Zhao Hui-Zhen, Liu Fu-Xian, Li Long-Yue
Air and Missile Defense College, Air Force Engineering University, Xian, Shaanxi, P.R. China.
PLoS One. 2017 Jul 20;12(7):e0180049. doi: 10.1371/journal.pone.0180049. eCollection 2017.
Motivated by insights from the maxout-units-based deep Convolutional Neural Network (CNN) that "non-maximal features are unable to deliver" and "feature mapping subspace pooling is insufficient," we present a novel mixed variant of the recently introduced maxout unit called a mixout unit. Specifically, we do so by calculating the exponential probabilities of feature mappings gained by applying different convolutional transformations over the same input and then calculating the expected values according to their exponential probabilities. Moreover, we introduce the Bernoulli distribution to balance the maximum values with the expected values of the feature mappings subspace. Finally, we design a simple model to verify the pooling ability of mixout units and a Mixout-units-based Network-in-Network (NiN) model to analyze the feature learning ability of the mixout models. We argue that our proposed units improve the pooling ability and that mixout models can achieve better feature learning and classification performance.
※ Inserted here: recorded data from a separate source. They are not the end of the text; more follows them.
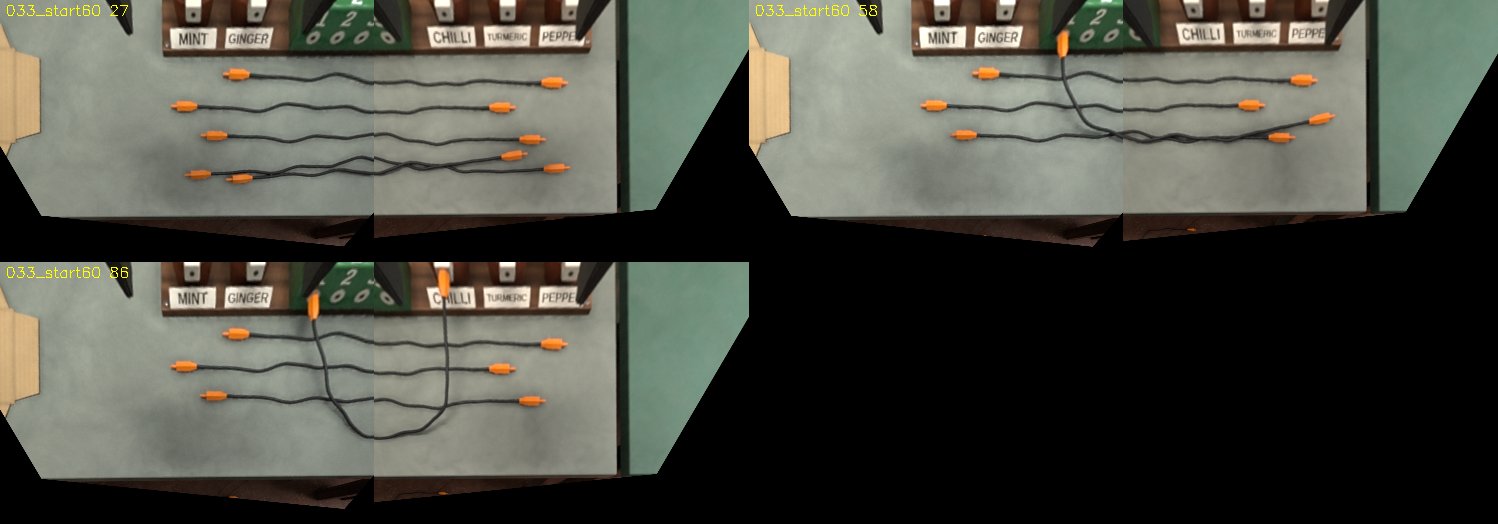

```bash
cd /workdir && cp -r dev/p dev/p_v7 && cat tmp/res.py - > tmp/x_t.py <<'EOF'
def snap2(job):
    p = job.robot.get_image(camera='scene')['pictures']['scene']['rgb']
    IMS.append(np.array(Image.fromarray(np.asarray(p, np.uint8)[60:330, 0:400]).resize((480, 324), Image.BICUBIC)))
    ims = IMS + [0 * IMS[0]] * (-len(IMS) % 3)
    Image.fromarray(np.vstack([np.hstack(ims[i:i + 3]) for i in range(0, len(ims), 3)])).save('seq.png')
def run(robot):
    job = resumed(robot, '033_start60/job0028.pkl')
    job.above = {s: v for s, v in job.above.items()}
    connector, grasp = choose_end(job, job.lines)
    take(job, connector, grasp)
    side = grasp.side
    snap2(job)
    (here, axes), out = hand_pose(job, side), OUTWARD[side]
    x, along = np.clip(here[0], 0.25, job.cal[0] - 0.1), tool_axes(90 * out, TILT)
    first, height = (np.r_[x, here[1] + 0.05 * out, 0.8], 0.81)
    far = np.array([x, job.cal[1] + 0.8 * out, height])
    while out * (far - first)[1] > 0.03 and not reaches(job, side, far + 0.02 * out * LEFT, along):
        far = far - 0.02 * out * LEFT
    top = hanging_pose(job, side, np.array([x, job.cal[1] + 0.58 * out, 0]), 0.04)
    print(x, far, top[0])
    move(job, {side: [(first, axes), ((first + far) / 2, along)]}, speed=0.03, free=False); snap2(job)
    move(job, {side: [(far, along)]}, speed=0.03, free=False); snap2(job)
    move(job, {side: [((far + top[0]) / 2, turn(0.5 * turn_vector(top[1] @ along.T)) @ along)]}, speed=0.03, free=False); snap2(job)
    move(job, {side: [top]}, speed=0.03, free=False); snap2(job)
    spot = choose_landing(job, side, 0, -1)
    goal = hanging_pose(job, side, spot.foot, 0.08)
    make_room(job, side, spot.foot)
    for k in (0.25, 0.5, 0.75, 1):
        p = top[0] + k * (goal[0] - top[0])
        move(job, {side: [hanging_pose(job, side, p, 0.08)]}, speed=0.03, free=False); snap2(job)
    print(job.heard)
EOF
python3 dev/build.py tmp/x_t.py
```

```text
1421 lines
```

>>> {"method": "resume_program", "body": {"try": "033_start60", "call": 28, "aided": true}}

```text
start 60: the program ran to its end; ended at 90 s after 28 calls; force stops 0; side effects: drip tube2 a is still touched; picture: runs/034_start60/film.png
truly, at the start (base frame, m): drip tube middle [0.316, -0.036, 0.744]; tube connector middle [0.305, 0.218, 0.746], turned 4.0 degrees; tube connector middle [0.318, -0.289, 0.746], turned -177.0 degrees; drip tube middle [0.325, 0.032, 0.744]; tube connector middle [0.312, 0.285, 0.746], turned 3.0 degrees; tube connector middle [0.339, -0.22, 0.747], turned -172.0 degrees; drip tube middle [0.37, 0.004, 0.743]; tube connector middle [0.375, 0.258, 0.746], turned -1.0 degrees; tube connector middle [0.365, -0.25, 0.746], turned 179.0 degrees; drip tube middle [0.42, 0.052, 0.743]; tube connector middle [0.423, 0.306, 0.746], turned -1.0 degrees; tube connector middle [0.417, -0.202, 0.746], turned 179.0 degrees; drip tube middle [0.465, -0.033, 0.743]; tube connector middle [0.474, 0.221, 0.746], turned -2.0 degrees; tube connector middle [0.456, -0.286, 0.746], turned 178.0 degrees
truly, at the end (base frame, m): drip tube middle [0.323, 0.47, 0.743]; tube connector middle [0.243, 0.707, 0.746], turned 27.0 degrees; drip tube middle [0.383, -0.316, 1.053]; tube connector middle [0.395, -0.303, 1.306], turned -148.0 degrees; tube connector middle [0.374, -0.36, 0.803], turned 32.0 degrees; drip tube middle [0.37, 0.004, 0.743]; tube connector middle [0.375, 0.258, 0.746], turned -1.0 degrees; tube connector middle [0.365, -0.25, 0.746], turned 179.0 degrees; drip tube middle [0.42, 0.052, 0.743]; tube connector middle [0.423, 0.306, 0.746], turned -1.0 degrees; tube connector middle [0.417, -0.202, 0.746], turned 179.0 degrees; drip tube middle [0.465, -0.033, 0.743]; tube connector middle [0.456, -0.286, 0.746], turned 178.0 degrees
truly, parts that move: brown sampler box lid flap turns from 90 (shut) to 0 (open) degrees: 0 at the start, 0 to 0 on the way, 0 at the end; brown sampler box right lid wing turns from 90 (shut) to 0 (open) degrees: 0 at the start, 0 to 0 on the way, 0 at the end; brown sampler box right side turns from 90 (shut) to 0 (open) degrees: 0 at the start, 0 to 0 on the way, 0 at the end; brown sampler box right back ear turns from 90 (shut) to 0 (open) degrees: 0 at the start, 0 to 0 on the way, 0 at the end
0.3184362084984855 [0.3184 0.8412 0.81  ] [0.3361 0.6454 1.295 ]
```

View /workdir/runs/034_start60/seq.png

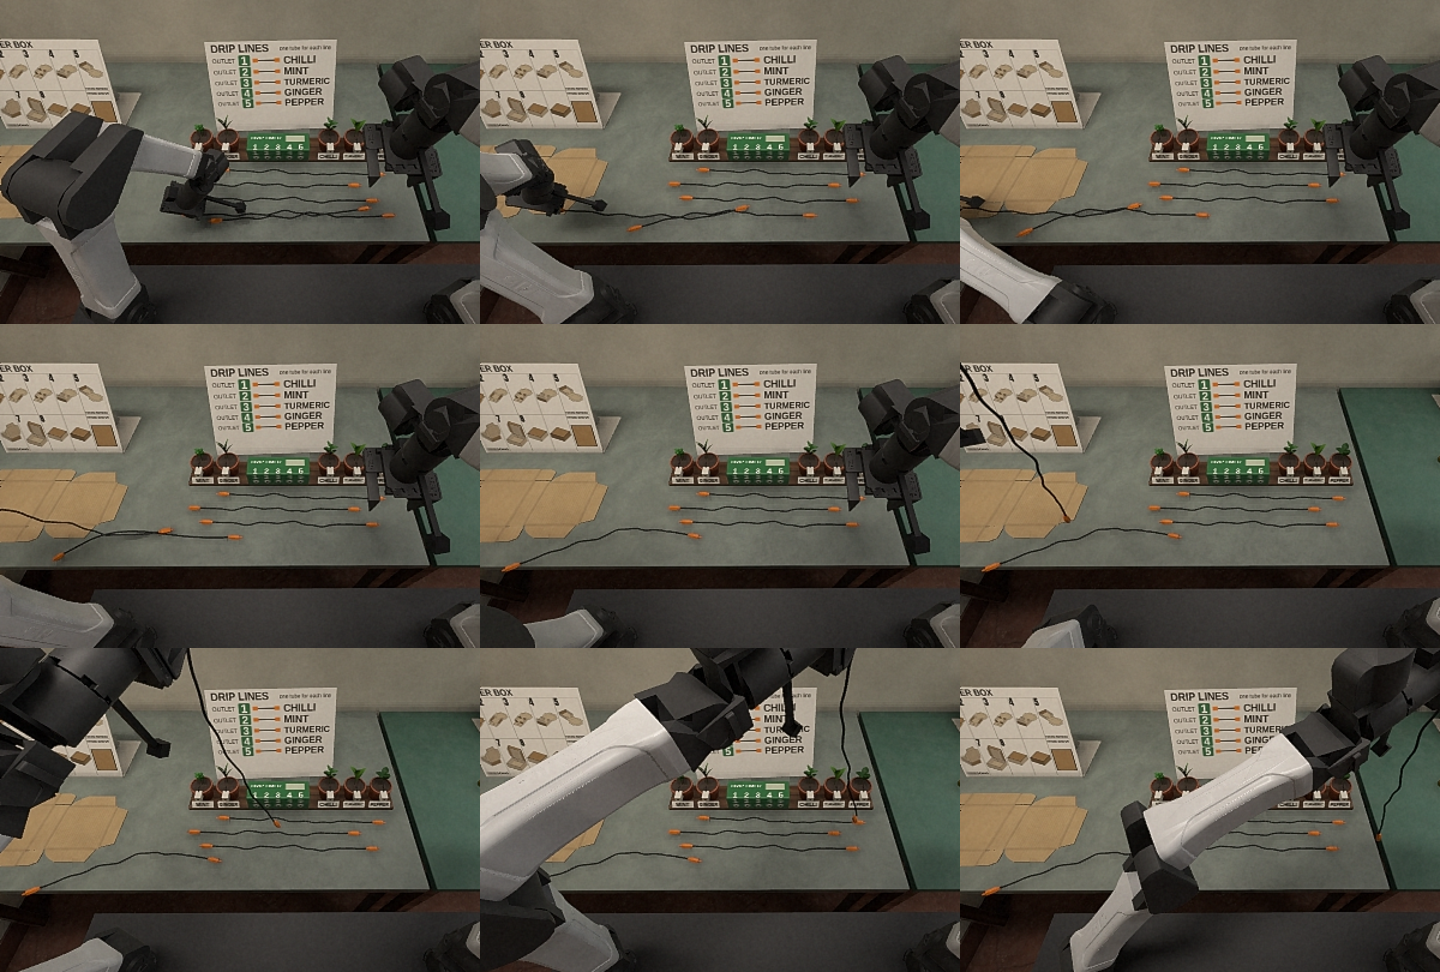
基于基于最大输出单元的深度卷积神经网络(CNN)的见解,即“非最大特征无法传递”和“特征映射子空间池化不足”,我们提出了一种新的混合变体,即最近引入的最大输出单元的混合输出单元。具体来说,我们通过计算对同一输入应用不同卷积变换所获得的特征映射的指数概率,然后根据其指数概率计算期望值来实现。此外,我们引入伯努利分布以平衡特征映射子空间的最大值和期望值。最后,我们设计了一个简单模型来验证混合输出单元的池化能力,并设计了一个基于混合输出单元的网络内网络(NiN)模型来分析混合输出模型的特征学习能力。我们认为,我们提出的单元提高了池化能力,并且混合输出模型可以实现更好的特征学习和分类性能。